EY Alumni - Tram Trinh

QPouvez-vous revenir sur votre expérience chez EY ?

Au moment de la levée de l’embargo des Etats-Unis au Vietnam en 1994, EY a vu l’opportunité d’être parmi les premiers à se réimplanter dans le pays et m’a proposé de rejoindre l’équipe locale à Ho Chi Minh City (Saigon), avant mon début chez EY Paris J’ai aimé vivre cette période, car me trouver au croisement de cultures différentes m’a beaucoup appris. Je pense que l’implantation d’EY sur place a été rendue facile par le fait que les Vietnamiens ont une grande soif d’apprendre et que les premières jeunes recrues de EY Vietnam étaient les meilleurs diplômés de leur université, voire du pays.
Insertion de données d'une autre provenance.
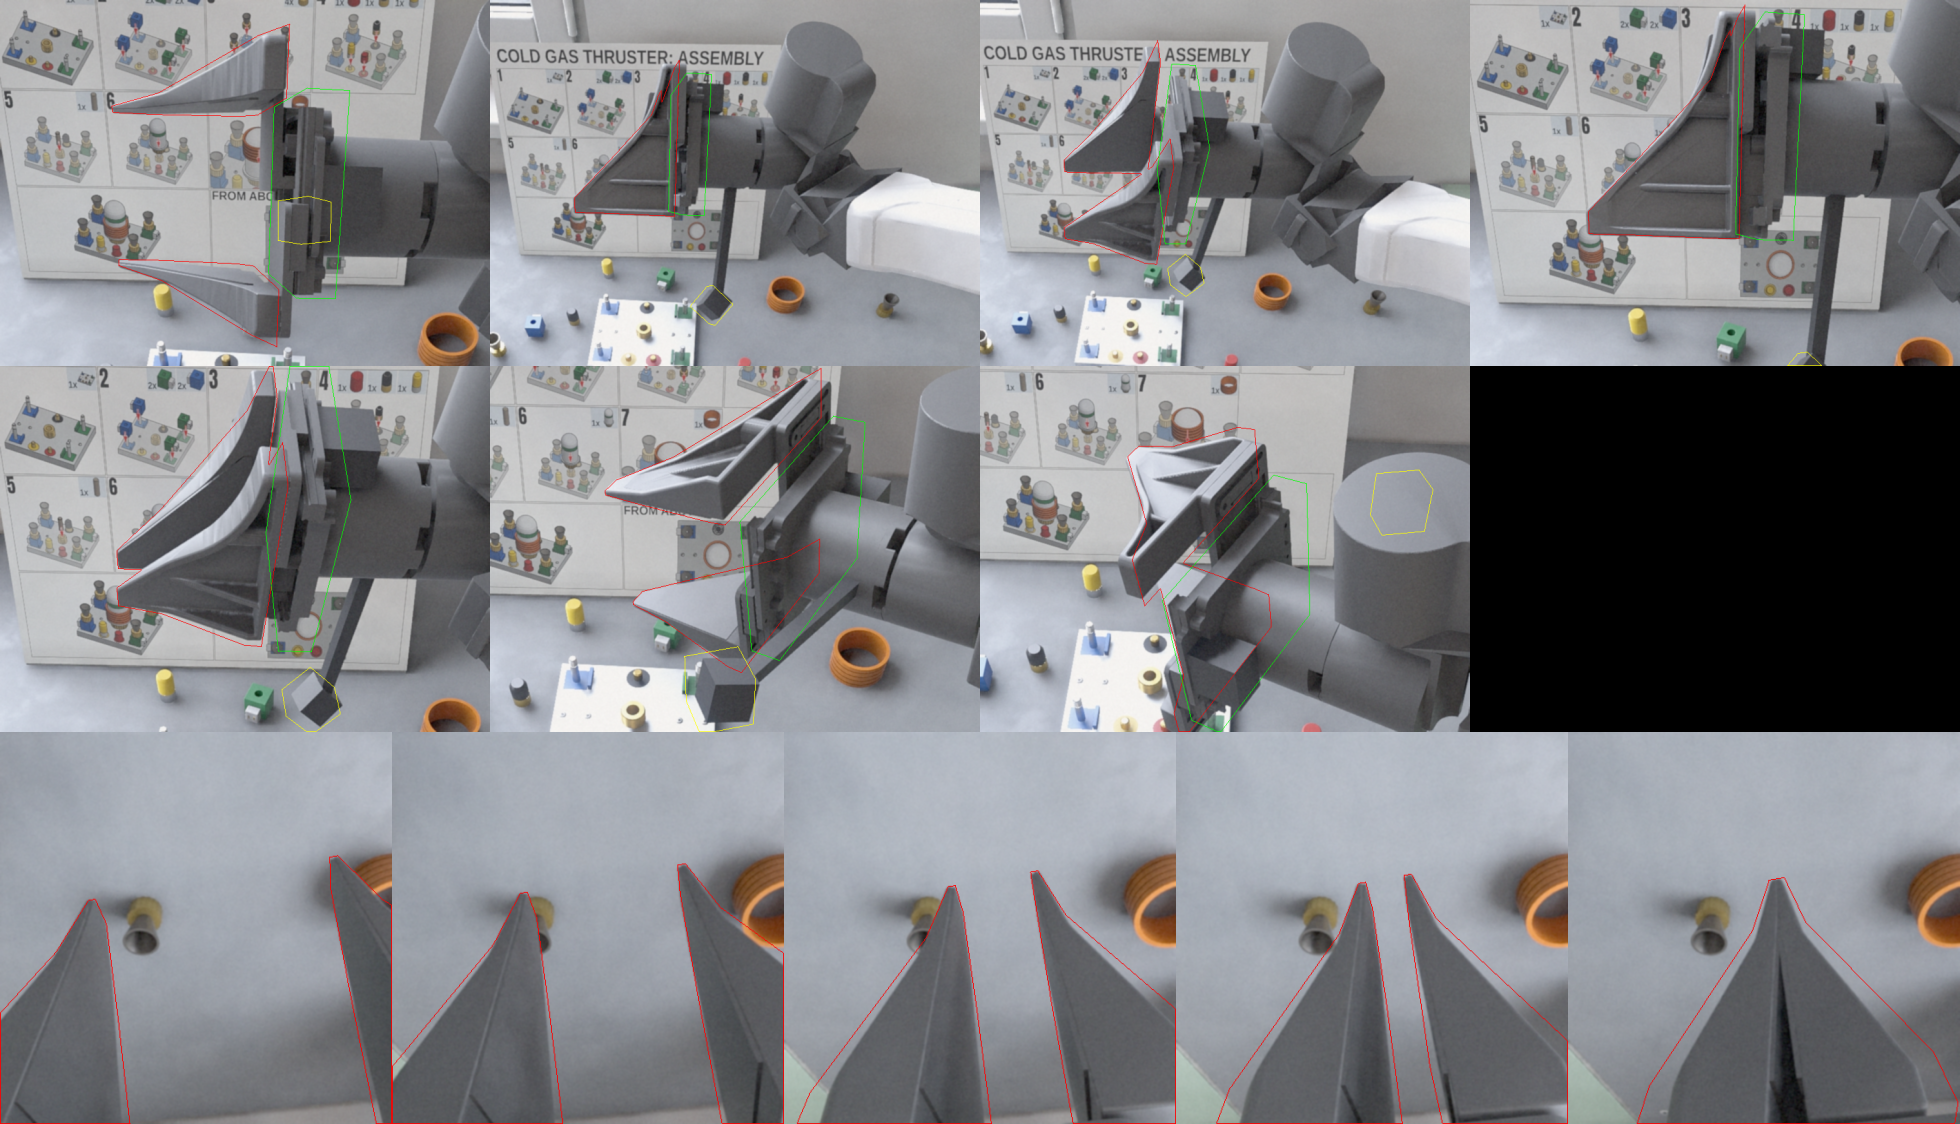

C’est une particularité qui correspondait parfaitement à l’ambition que nous avions pour le développement de ce bureau : recruter des talents locaux, les former et leur transmettre notre savoir-faire.

QQue retenez-vous de votre expérience ?

Par l’audit, j’ai appris des méthodes de travail, une rigueur, celle de savoir questionner et d’être à l’écoute, de pousser jusqu’à la plus grande exhaustivité et de garder un scepticisme de rigueur.
Aujourd’hui en tant qu’entrepreneur et board member de sociétés non cotées, cette expérience me sert quotidiennement pour identifier les risques et les processus de correction en amont. C’est un réel atout de compétitivité pour les petites structures.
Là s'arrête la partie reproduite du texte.